The story of the canal is a story of people. Prominent individuals who envisioned a gateway west. Immigrants who performed backbreaking work digging the canal. Families who lived and worked on the canal.  Everyone who helped engineer, build, operate, or maintain the canal contributed to its history.  Hundreds of Irish laborers died during contruction. Building a canal was extremely difficult work.  Many boat families lost children to drowning, accident, or disease.  

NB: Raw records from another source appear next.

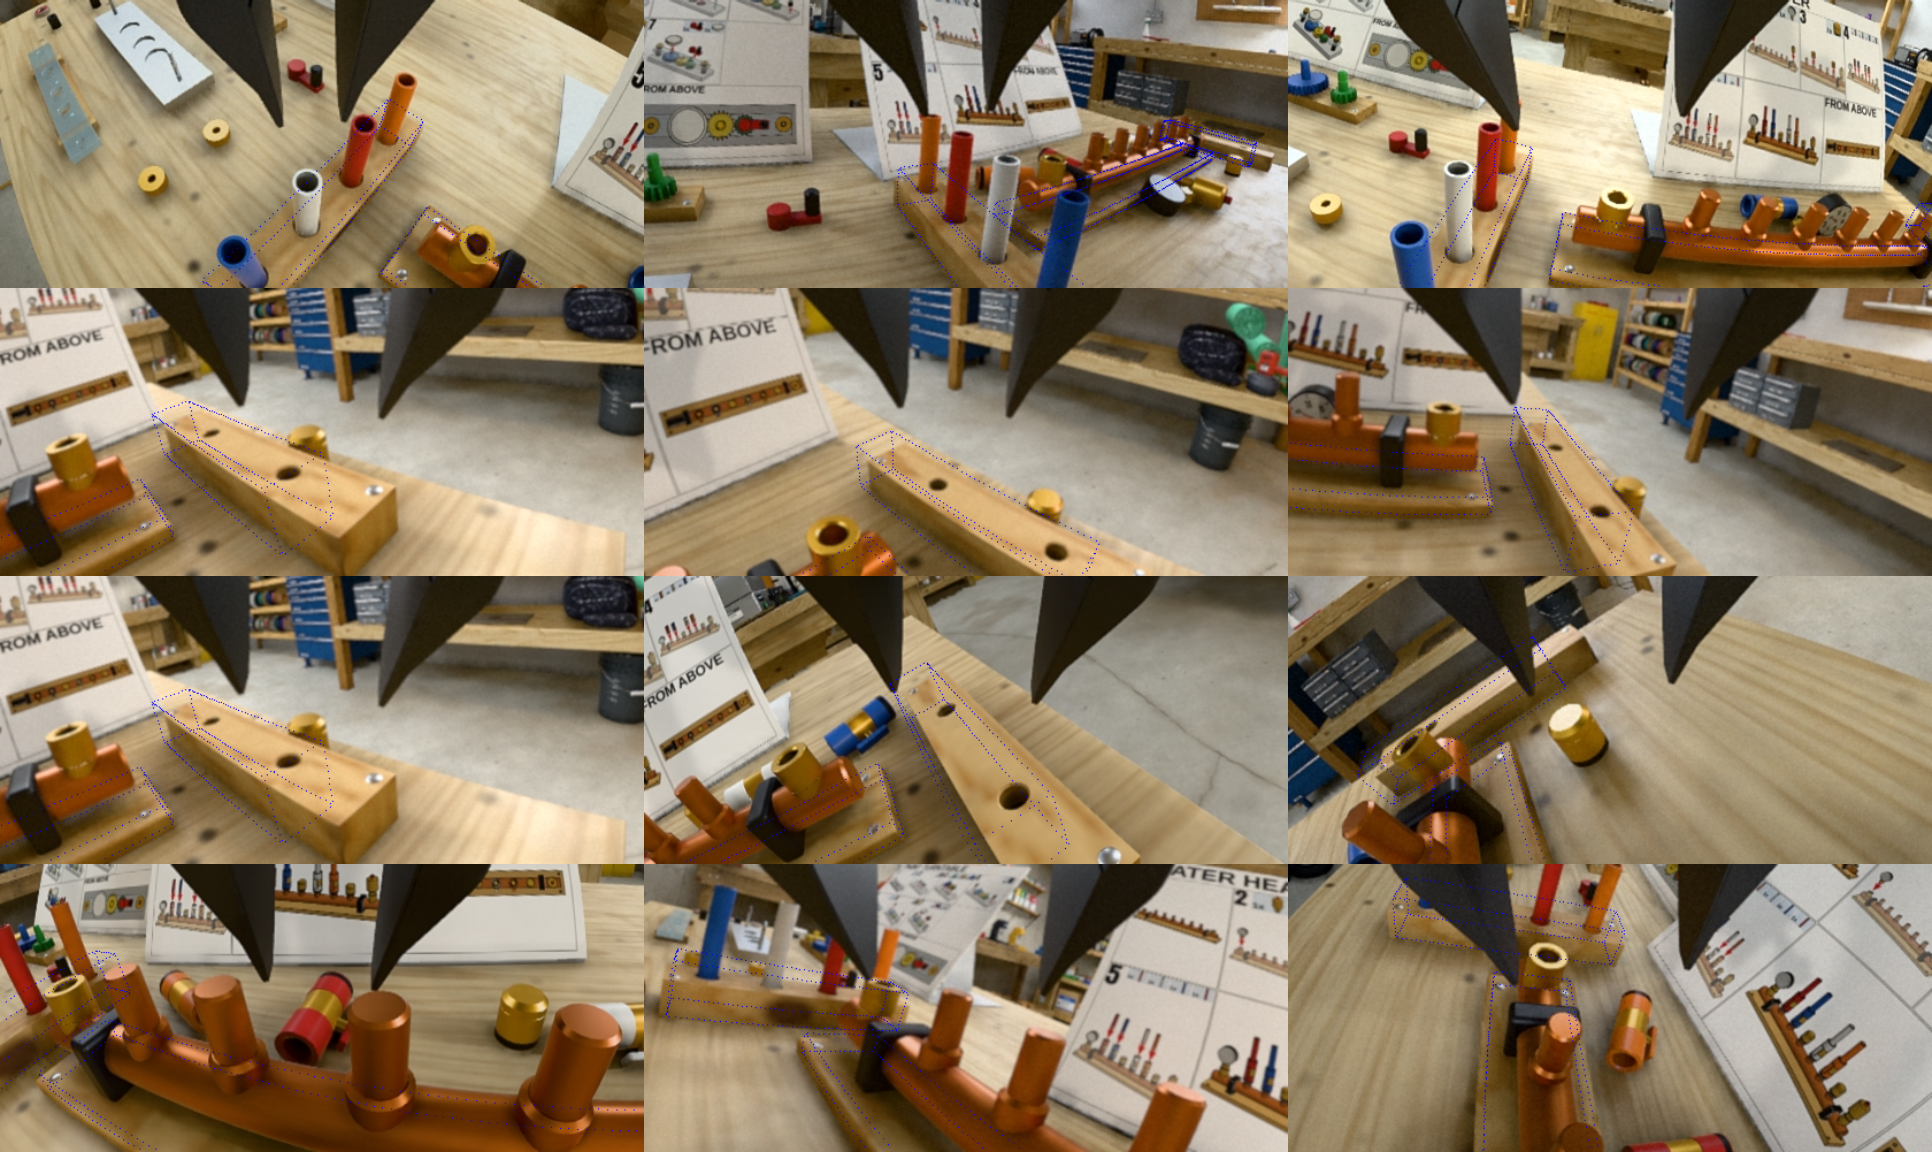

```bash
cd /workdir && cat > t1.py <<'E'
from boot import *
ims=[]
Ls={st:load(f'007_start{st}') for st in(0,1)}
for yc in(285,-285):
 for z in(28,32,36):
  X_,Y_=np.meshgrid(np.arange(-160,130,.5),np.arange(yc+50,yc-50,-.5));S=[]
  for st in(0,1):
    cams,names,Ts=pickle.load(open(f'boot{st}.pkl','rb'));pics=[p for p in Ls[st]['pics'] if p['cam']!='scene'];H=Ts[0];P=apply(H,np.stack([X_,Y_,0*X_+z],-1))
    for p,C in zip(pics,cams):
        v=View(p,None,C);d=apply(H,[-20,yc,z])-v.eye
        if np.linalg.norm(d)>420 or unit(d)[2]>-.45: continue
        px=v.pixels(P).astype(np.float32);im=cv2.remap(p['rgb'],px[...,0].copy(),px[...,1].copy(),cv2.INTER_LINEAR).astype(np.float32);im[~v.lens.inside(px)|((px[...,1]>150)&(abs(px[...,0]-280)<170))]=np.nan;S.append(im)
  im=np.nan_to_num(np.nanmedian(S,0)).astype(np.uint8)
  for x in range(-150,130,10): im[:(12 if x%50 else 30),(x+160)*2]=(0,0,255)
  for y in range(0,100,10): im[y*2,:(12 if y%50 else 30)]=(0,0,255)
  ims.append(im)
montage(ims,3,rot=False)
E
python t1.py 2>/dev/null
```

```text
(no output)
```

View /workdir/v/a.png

Phyical evidence of the struggle of making a living on the canal are still visible today.  Imagine you are a member of a boat family working seven days a week, up to eighteen hours a day. Your canal boat is your business, home, and barn.   You walk 184.5 miles one way every week.  It takes you two weeks to make a round trip from Georgetown to Cumberland and back again.  If your family is lucky, you might clear $15.00 to $20.00 dollars a trip.  That averages about five cents per mile. 

Questions to Consider:

Do you work as a family unit to earn a living?

Do you live and work in the same location?

Do you stable livestock in your house?

How is your life different from those who worked on the canal?

How is it the same?

 

 

 

 

 

 

Photo canal boat exiting lock 20.  

Did You Know?
Most freight boats on the C&O Canal were approximately 95 feet long and 14.5 feet wide while most locks were 100 feet long and 15 feet wide. This left boat captains little margin for error as they steered their boats into the locks, trying to avoid the $5.00 fine for damaging lock masonry.